Plaintiffs lack standing to challenge the expired, rescinded, or otherwise terminated provisions from past COVID-19 orders. An attack on subject matter jurisdiction under Federal Rule of Civil Procedure 12(b)(1) may be either a facial attack or a

factual attack. Lawrence v. Dunbar, 919 F.2d 1525, 1528–29 (11th Cir. 1990) (per curiam). A facial attack simply challenges the sufficiency of the plaintiff’s jurisdictional allegations, which are taken as true. Id. at 1529. Factual attacks challenge “the existence of subject matter jurisdiction in fact, irrespective of the

pleadings, and matters outside the pleadings, such as testimony and affidavits, are considered.” Id. (quoting Menchaca v. Chrysler Credit Corp., 613 F.2d 507, 511 (5th Cir. 1980)). All questions regarding Plaintiffs’ standing can be resolved on the

face of the complaint. IV. BACKGROUND On March 13, 2020, the President of the United States declared COVID-19 a

national emergency. That same day, Governor Ivey issued her own proclamation declaring that a state public health emergency existed in Alabama due to the presence of COVID-19. (Doc. # 40-1.) Following Governor Ivey’s initial declaration,

Defendants issued a string of proclamations and orders that imposed various restrictions and offered nonbinding guidelines to combat the spread of the virus. Due to the fluidity of the pandemic, and as more information about COVID-19 came to light, the substance of Defendants’ proclamations and orders evolved with the

passage of time. Given the nature of this case and the number of proclamations and orders at issue, it is necessary to discuss the authority under which Defendants acted and to detail the substance of their proclamations and orders.

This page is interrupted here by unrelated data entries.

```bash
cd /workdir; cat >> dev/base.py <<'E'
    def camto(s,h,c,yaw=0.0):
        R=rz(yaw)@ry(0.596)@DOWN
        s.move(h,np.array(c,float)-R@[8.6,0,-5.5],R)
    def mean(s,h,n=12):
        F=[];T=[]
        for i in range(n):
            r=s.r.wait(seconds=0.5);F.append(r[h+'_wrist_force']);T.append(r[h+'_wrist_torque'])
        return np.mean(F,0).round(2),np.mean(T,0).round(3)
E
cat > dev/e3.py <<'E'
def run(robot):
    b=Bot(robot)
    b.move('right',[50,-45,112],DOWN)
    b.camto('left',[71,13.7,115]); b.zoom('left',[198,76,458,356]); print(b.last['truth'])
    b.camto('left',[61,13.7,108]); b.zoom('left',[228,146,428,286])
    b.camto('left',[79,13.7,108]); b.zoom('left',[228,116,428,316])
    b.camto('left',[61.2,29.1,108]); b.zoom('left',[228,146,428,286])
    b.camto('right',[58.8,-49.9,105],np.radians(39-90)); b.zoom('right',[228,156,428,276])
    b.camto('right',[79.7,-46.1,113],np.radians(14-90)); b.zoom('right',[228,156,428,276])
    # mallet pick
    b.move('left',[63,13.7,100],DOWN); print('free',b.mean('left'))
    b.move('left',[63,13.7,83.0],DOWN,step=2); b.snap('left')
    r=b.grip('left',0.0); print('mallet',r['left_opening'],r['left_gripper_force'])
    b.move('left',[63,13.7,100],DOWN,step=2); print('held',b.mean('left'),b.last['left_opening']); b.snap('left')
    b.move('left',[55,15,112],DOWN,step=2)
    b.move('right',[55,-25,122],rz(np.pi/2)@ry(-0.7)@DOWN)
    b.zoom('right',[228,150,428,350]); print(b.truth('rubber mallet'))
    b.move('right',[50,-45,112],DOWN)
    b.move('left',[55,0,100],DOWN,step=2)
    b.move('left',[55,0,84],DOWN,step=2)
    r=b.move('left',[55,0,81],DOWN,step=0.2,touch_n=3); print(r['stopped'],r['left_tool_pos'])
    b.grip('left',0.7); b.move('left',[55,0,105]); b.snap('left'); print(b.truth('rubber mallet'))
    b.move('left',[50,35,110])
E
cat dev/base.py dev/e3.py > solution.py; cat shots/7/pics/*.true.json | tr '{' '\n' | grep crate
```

A. Defendants’ authority to issue proclamations and orders related to COVID- 19

Beginning with Governor Ivey’s authority, the Alabama Emergency Management Act (“AEMA”) vests her with certain powers to respond to emergency situations like the COVID-19 pandemic. See Ala. Code § 31-9-1 et seq. The AEMA defines a state public health emergency as “[a]n occurrence or imminent threat of an illness that . . . [i]s believed to be caused by . . . [t]he appearance of a novel . . . infectious agent” and “[p]oses a high probability of” death or serious disability. § 31-9-3(4)(a)-(b). Amidst a state public health emergency, “the Governor is authorized and empowered . . . [t]o make, amend, and rescind the necessary orders, rules, and regulations to carry out the provisions” of the AEMA. § 31-9-6(1). The

statute also provides that “the Governor shall have and may exercise” emergency powers “[t]o enforce all laws, rules, and regulations relating to emergency management”; “[t]o perform and exercise such other functions, powers and duties

as are necessary to promote and secure the safety and protection of the civilian population”; and “[t]o employ such measures . . . as may be reasonably necessary for the purpose of securing compliance with the provisions of [the AEMA] or with the findings or recommendations of such boards of health by reasons of conditions

arising” from the emergency at hand. § 31-9-8(a)(1), (5), (6). Governor Ivey’s proclamations issued in response to the COVID-19 pandemic squarely fall within the framework of the AEMA.

For his part, Dr. Harris, as the State Health Officer of Alabama, “shall . . . keep himself informed in regard to all diseases which may be in danger of invading the state and, as far as authorized by law, take prompt measures to prevent such invasions . . . .” Ala. Code § 22-2-8. Dr. Harris also possesses the authority to

“adopt and promulgate rules and regulations providing proper methods and details for administering the health and quarantine laws of the state . . . .” § 22-2-2(6). These “rules and regulations shall have the force of law and shall be executed by the

same courts, bodies, officials, agents, and employees as in the case of health laws . . . .” Id. The authority outlined above demonstrates that Alabama law provides Dr. Harris with the ability to issue orders in response to COVID-19.